4.5. Cytotoxicity Assays

Cytotoxicity assays were performed as previously described.26 RAW264.7 cells (American Type Culture Collection) were grown in DMEM with 10% FBS, 2 mM Glutamax, 2 mM Hepes, and 50 μg/ml gentamycin (all from Invitrogen) at 37 °C in a 5% CO2 atmosphere. CHO cells were grown in as previously described.27 Compounds in DMSO (in serial dilutions) were added to cells for 30 min, followed by addition of the combinations of PA and LF or PA and FP59 or DT as indicated. For RAW264.7 macrophages, cells were incubated for 3 h at 37 °C, followed by addition of 3-[4,5-dimethylthiazol-2-yl]2,5-diphenyltetrazolium bromide (MTT) to a final concentration of 0.5 mg/ml. After additional 45 min incubation, all medium was removed and cells were dissolved in 50 μL of 0.5% (wt/vol) SDS/25 mM HCl, in 90% (vol/vol) isopropyl alcohol. Plates were vortexed, and the oxidized MTT was measured at A570 by a microplate reader.
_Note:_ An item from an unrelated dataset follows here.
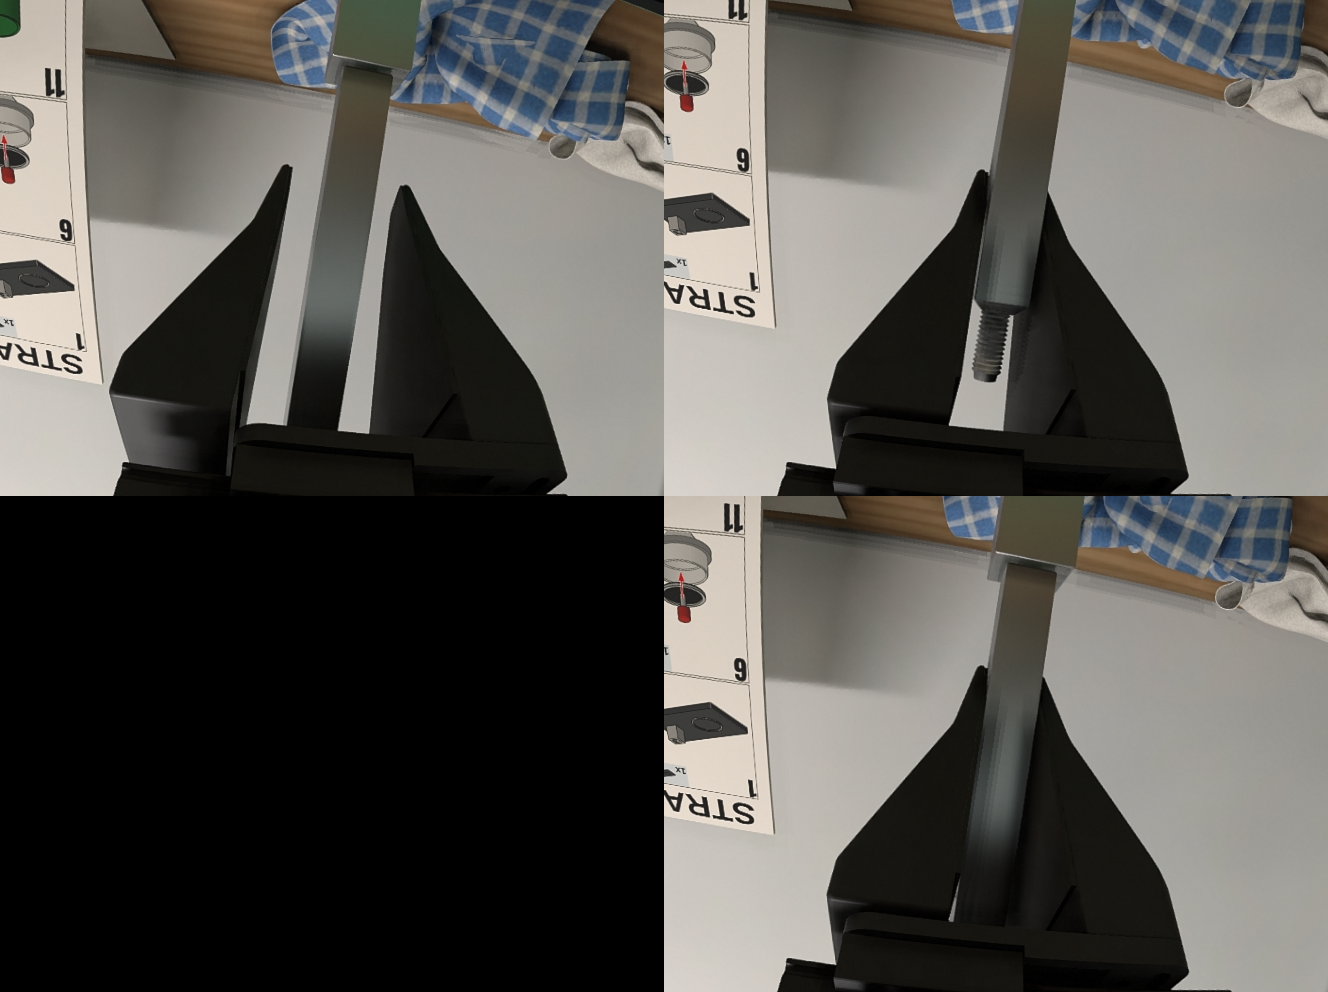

For CHO cells, cells were incubated with PA and FP59 or DT for 3 h, followed by changing the compound/toxin-containing medium with regular growth medium containing 10 mM ammonium chloride thereafter to block the toxin-entry into the cytosol of the cells.15 After incubation for 48 h, MTT cell viability measurement was performed as described above. Percent viability was calculated as a percentage of medium-treated controls. EC50 values for protection curves were calculated by using PRISM 4.0 software (GraphPad, San Diego).

4.6. Analysis of PA heptamer formation

This assay was performed essentially as previously described.5 Briefly, cells were cultured in 24-well plates to confluence, washed, and incubated in serum-free DMEM with 1 μg/ml PA. The cells were washed five times to remove unbound PA. Cells were lysed in 100 μl/well of modified radioimmune precipitation lysis buffer (RIPA buffer: 50 mM Tris-HCl, pH 7.4, 1% Nonidet P-40, 0.25% sodium deoxycholate, 150 mM NaCl, 1 mM EDTA, 1 mM phenylmethylsulfonyl fluoride, 1 μg/ml each of aprotinin, leupeptin, and pepstatin) on ice for 10 min. Equal amounts of protein from cell lysates and equal volumes of the conditioned media were separated by PAGE using 4-20% gradient Tris-glycine gels (Novex). Western blotting was performed using a polyclonal PA antibody (no. 5308) and a polyclonal LF antibody (no. 5309).

Acknowledgments

We thank Carleen Klumpp and Sam Michael for assistance with the robotic screen, and Adam Yasgar and Paul Shinn for assistance with compound management. This research was supported by: the Intramural Research Programs of the National Institute of Dental and Craniofacial Research, National Institute of Allergy and Infectious Diseases, and National Human Genome Research Institute; by the NIAID Support of Intramural Biodefense Research from ICs other than NIAID, and by the Molecular Libraries Initiative of the National Institutes of Health Roadmap for Medical Research.